Ma per farlo è necessario dotarsi di strumenti per trasformare la ricerca in innovazione, che non sono affatto la stessa cosa. E, come non c’e innovazione senza ricerca, per portare le invenzioni fuori dai laboratori l’idea non basta: ci vuole quello che in gergo tecnico si chiama trasferimento tecnologico: è il processo che serve a trasformare un’idea o un risultato accademico in un prodotto vendibile sul mercato. È anche uno degli obiettivi, sia per l’Italia che per l’Europa, per rendersi indipendenti ed evitare di ritrovarsi nel ruolo di importatori di tecnologie, e per affrontare le grandi sfide sociali che ci attendono. E anche in questo il Politecnico fa la sua parte.  

Inventori di oggi: dal laboratorio all’impresa  

Al Poli ci sono diversi strumenti che servono a far crescere il Technology Readiness Level (TRL), cioè il livello di maturità tecnologica di un progetto, e valorizzarlo dal punto di vista dell’impatto socio-economico. Uno di questi strumenti è Switch2Product (S2P), il Programma d’Innovazione organizzato dall’Ateneo in collaborazione con PoliHub e con le Officine Innovazione di Deloitteche mette in contatto ricercatori e investitori per elaborare un proof- of-concept. Poi c’è PoliHub, l’Innovation Park & Startup Accelerator del Politecnico di Milano, che segue i ricercatori fino al raggiungimento di TRL 5 (cioè la fase in cui si dimostra che la tecnologia funziona anche fuori dalle condizioni controllate del laboratorio accademico) e nel product/market fit. A quel punto, i ricercatori sono pronti per costituire una start up, ricevendo dagli investitori una cifra tra i 500 mila e il milione di euro.  

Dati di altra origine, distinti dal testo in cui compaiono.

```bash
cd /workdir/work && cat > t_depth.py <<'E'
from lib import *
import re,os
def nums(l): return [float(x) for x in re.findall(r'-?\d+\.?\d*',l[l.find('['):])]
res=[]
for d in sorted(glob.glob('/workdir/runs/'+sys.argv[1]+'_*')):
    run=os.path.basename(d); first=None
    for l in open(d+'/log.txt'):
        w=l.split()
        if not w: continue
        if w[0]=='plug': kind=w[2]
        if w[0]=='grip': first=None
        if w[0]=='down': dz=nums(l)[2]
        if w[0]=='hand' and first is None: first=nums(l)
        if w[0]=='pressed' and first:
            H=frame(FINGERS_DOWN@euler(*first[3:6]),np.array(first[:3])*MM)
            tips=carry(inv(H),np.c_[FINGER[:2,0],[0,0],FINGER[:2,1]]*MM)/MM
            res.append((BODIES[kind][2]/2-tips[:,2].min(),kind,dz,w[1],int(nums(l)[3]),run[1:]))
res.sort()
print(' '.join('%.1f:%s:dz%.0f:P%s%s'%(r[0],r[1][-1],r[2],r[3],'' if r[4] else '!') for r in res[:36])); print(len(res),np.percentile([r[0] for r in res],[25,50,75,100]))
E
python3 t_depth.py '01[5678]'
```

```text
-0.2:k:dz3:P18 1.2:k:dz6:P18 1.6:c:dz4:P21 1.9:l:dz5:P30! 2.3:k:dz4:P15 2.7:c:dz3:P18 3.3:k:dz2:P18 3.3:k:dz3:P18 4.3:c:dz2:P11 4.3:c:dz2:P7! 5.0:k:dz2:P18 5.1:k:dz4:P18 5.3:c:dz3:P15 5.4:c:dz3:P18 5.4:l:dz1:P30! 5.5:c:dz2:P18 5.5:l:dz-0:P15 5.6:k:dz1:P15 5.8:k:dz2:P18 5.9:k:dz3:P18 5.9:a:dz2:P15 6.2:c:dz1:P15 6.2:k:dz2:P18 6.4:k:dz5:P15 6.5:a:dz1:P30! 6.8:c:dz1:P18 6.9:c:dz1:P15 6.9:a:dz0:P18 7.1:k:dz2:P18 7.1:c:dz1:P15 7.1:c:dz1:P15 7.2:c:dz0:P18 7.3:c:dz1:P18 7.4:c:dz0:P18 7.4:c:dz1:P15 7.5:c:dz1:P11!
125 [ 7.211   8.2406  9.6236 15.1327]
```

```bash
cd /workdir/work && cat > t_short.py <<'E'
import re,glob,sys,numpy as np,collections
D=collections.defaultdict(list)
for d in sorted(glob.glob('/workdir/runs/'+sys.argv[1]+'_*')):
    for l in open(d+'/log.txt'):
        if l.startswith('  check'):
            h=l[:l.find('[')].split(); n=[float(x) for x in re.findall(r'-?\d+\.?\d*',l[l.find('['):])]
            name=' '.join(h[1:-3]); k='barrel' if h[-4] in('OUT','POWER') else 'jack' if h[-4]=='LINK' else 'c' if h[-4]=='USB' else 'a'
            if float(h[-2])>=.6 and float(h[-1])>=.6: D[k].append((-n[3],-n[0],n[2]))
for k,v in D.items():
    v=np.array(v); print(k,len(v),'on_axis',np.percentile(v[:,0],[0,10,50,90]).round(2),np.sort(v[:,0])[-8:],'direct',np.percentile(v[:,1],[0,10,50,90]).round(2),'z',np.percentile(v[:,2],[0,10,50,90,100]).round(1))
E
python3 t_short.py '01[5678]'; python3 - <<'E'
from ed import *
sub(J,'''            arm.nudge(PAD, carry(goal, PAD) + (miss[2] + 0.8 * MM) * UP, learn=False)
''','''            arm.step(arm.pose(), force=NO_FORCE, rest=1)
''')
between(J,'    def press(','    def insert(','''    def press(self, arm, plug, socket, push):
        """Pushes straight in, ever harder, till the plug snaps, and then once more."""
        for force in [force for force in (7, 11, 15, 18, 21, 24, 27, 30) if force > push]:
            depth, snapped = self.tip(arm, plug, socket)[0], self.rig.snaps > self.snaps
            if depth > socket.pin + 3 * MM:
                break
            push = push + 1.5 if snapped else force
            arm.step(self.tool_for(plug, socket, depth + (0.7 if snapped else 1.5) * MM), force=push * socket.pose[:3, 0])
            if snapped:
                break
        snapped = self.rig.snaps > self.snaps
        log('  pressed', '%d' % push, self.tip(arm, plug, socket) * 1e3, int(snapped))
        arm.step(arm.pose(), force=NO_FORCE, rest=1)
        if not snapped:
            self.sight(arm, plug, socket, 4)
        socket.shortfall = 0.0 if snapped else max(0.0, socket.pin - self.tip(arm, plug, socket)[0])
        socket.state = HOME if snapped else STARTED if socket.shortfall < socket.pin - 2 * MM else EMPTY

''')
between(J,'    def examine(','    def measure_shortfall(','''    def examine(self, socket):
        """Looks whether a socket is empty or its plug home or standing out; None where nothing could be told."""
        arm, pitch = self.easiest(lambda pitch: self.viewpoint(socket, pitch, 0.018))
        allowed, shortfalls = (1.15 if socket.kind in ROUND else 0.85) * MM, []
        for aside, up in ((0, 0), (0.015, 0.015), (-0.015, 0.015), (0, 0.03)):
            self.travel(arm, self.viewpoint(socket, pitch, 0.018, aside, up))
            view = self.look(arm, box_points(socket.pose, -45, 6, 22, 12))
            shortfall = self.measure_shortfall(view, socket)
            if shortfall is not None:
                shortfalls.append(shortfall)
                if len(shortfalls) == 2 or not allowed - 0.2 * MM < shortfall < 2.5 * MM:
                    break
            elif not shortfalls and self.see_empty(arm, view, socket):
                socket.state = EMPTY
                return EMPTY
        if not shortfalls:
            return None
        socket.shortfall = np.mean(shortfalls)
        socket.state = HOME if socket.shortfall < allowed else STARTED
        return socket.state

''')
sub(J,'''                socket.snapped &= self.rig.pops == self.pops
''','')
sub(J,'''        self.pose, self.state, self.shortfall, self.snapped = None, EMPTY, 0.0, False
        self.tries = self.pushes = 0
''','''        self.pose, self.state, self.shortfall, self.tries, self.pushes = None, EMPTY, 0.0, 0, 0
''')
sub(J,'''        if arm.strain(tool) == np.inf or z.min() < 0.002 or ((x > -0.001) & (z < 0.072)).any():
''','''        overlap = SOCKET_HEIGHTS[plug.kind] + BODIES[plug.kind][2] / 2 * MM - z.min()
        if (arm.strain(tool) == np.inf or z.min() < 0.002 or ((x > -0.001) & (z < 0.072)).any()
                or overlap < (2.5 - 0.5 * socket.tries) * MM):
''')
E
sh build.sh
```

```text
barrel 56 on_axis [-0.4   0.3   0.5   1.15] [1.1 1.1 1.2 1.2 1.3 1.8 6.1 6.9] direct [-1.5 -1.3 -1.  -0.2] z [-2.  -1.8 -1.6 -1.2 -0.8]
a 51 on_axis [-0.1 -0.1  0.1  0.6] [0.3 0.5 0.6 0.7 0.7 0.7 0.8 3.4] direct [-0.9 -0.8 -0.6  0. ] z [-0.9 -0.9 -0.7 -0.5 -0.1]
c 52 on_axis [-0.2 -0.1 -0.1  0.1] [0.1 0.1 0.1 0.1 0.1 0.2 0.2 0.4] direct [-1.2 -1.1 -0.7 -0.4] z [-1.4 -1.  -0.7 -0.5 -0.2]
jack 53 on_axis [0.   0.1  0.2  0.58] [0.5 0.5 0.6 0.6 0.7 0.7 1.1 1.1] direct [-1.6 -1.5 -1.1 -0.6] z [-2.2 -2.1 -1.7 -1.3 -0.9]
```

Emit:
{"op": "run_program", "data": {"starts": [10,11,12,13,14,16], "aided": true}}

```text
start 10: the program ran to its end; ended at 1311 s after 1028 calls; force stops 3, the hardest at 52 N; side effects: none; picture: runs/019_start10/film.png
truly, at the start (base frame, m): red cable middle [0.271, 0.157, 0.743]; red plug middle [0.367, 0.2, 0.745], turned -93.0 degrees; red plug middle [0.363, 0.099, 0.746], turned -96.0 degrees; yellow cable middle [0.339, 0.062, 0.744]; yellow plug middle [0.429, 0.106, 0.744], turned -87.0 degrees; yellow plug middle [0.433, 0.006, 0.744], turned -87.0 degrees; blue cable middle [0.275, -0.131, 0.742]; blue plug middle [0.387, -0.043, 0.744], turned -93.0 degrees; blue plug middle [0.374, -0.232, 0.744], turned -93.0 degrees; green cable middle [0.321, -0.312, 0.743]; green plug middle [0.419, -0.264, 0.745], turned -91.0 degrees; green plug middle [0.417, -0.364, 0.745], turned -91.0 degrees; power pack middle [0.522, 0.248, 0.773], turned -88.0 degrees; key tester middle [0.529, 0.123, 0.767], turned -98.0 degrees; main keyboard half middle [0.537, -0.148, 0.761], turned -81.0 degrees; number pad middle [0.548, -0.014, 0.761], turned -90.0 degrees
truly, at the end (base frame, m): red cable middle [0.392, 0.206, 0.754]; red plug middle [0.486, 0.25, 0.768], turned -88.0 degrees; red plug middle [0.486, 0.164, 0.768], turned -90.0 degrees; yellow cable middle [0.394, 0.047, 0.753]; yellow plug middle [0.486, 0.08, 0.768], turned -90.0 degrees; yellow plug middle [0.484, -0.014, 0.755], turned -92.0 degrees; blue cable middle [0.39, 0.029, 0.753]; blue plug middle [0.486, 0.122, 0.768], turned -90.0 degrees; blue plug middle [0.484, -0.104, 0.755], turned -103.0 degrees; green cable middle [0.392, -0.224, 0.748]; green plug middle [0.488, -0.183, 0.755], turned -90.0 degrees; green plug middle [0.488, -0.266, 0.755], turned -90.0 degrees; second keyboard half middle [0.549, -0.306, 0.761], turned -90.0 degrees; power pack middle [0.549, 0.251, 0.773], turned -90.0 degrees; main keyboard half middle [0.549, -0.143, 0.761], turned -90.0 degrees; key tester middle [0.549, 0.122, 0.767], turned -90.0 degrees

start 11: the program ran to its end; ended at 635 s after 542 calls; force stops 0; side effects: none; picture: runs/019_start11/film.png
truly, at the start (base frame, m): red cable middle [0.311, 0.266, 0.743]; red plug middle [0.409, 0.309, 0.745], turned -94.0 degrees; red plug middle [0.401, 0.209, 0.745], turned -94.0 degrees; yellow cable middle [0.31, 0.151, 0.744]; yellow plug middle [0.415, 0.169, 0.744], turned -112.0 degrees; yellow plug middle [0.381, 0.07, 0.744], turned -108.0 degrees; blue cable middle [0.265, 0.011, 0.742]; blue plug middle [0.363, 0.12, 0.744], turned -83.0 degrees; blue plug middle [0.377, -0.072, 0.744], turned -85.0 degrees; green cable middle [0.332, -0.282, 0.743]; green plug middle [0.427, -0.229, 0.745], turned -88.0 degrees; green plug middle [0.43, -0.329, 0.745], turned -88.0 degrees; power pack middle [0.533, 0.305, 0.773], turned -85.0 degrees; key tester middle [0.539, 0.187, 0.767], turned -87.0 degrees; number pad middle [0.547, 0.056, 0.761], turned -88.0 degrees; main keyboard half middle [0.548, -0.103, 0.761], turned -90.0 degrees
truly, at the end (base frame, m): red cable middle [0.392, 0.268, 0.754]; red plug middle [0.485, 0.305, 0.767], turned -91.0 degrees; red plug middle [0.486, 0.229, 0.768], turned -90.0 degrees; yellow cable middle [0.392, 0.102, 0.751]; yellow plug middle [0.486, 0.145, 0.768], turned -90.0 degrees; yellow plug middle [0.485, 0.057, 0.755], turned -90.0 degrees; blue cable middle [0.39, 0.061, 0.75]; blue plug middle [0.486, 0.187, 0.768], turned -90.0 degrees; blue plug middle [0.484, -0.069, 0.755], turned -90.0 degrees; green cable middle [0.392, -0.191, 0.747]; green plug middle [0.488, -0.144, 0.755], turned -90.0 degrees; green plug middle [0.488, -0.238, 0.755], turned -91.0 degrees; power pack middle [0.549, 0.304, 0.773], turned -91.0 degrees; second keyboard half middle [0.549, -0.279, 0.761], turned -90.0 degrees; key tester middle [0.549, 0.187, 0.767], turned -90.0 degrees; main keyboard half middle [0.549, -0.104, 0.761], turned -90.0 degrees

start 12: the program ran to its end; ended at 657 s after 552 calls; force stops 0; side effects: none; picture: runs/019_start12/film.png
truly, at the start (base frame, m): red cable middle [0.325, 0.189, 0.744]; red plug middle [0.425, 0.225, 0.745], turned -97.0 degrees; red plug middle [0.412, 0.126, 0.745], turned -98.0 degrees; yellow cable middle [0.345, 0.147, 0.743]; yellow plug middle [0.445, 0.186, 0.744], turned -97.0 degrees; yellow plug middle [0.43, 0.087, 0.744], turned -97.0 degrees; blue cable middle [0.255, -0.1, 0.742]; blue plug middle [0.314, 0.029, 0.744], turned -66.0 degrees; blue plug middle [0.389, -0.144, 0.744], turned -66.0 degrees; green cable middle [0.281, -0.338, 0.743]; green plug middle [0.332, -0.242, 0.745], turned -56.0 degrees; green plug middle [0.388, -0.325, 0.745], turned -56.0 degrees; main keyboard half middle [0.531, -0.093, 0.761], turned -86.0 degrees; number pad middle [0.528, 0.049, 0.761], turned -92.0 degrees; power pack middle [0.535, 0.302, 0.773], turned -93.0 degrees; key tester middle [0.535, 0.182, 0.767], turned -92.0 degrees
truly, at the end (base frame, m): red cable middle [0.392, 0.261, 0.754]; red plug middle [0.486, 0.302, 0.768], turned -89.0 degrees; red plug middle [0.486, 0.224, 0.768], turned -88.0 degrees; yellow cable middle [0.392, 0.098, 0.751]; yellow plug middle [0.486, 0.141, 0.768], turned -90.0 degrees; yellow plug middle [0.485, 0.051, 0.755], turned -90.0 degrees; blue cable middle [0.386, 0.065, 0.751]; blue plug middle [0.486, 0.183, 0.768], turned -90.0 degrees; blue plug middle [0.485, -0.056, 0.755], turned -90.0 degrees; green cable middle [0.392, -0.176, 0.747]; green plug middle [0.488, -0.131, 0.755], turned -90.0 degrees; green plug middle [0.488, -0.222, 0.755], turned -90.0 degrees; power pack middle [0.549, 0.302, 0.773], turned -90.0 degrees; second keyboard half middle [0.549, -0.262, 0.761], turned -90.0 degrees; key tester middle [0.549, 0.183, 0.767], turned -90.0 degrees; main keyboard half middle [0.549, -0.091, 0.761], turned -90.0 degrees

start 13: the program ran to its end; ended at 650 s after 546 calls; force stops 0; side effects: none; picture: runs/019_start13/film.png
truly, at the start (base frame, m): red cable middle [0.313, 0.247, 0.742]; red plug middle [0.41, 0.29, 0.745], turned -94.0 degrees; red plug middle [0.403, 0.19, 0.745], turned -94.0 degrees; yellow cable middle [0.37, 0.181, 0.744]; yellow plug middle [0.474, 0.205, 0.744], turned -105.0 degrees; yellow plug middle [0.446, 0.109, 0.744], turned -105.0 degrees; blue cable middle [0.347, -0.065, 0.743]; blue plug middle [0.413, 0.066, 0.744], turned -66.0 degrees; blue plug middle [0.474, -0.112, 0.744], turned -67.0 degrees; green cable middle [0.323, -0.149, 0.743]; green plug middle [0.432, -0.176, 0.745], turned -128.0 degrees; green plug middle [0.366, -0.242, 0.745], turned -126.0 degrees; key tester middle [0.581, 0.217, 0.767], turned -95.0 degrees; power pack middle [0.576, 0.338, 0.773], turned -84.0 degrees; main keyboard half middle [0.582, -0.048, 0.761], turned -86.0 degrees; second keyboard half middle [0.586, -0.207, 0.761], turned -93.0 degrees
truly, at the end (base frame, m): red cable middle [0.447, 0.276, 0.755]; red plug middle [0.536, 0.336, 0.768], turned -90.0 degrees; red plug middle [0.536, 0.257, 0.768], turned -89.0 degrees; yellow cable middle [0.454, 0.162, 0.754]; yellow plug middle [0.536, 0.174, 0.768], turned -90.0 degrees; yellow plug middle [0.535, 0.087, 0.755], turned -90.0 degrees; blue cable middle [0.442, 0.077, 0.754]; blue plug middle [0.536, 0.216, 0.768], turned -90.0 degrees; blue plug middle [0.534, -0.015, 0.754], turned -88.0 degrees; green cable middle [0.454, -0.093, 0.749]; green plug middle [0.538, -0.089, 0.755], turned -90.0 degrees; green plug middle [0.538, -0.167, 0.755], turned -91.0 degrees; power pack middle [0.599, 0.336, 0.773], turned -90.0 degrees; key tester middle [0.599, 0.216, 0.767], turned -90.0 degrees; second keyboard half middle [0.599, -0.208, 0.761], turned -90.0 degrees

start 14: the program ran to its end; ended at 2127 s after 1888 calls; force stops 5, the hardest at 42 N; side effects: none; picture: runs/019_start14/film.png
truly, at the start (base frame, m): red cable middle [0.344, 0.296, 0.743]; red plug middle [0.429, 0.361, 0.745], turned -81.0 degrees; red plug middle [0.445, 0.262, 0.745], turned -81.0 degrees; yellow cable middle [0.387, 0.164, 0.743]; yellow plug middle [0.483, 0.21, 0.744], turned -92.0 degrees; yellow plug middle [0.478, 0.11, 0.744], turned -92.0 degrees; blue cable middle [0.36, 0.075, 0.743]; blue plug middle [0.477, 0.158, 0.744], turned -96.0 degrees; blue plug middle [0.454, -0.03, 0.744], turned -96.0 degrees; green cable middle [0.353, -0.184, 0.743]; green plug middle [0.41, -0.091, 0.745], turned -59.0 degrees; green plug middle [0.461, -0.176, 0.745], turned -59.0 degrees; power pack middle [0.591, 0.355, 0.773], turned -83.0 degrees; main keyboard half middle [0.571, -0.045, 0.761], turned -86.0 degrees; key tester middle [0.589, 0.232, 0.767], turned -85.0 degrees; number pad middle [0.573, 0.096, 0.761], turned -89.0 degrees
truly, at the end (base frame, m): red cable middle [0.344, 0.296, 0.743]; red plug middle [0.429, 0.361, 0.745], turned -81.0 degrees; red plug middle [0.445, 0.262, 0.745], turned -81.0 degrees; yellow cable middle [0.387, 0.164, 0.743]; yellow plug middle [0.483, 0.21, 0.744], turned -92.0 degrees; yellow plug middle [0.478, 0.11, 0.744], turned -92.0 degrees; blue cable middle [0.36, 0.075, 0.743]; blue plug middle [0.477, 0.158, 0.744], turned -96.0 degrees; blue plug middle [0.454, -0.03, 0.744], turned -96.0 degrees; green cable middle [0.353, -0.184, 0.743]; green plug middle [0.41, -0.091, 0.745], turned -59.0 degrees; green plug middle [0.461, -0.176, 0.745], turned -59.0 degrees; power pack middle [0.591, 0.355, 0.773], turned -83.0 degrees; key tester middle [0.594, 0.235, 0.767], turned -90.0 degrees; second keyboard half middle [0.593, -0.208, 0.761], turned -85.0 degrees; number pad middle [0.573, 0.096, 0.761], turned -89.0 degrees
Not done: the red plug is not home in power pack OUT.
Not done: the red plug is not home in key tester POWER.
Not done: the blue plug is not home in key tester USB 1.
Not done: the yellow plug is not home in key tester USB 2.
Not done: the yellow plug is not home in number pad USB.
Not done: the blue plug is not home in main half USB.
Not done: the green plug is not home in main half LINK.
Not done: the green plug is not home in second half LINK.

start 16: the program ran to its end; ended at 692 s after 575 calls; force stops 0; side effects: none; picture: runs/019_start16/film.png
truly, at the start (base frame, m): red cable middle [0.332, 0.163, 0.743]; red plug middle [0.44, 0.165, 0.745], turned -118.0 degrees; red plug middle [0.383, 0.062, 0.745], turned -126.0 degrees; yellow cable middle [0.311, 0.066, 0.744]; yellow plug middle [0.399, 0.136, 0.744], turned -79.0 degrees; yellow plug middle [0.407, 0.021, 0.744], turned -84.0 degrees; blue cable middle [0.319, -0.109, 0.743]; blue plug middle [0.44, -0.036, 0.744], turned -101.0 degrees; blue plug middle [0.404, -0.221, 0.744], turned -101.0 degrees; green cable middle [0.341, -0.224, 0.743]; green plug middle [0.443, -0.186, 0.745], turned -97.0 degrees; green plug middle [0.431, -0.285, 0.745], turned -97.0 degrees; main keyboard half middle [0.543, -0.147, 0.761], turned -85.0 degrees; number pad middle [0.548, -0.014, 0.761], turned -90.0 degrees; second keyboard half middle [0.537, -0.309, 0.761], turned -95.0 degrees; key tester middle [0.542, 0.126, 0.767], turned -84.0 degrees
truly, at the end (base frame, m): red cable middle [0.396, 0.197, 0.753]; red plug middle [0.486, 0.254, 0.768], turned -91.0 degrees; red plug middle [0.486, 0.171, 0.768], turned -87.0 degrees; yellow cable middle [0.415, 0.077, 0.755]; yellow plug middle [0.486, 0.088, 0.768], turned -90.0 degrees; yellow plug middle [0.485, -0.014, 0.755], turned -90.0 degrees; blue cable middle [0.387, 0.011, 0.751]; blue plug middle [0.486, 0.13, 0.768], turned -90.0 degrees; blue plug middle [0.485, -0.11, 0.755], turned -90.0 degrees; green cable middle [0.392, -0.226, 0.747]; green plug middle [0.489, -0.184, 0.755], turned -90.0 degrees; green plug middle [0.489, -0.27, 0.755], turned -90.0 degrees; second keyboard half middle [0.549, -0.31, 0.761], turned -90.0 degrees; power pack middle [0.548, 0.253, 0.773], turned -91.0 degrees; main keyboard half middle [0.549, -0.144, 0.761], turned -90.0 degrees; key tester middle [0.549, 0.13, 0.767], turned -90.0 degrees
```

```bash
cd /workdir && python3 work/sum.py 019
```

Proprio da S2P e dal percorso di incubazione e accelerazione di PoliHub sono passate ADAPTA Studio e AGADE, due spin-off del Poli: la prima arriva dal Dipartimento di Matematica, la seconda da quello di Ingegneria Meccanica.

Il MAP è una delle tante iniziative creata da Alumni Politecnico di Milano. Se vuoi ricevere a casa due numeri della rivista in formato cartaceo, puoi sostenere il progetto con una donazione.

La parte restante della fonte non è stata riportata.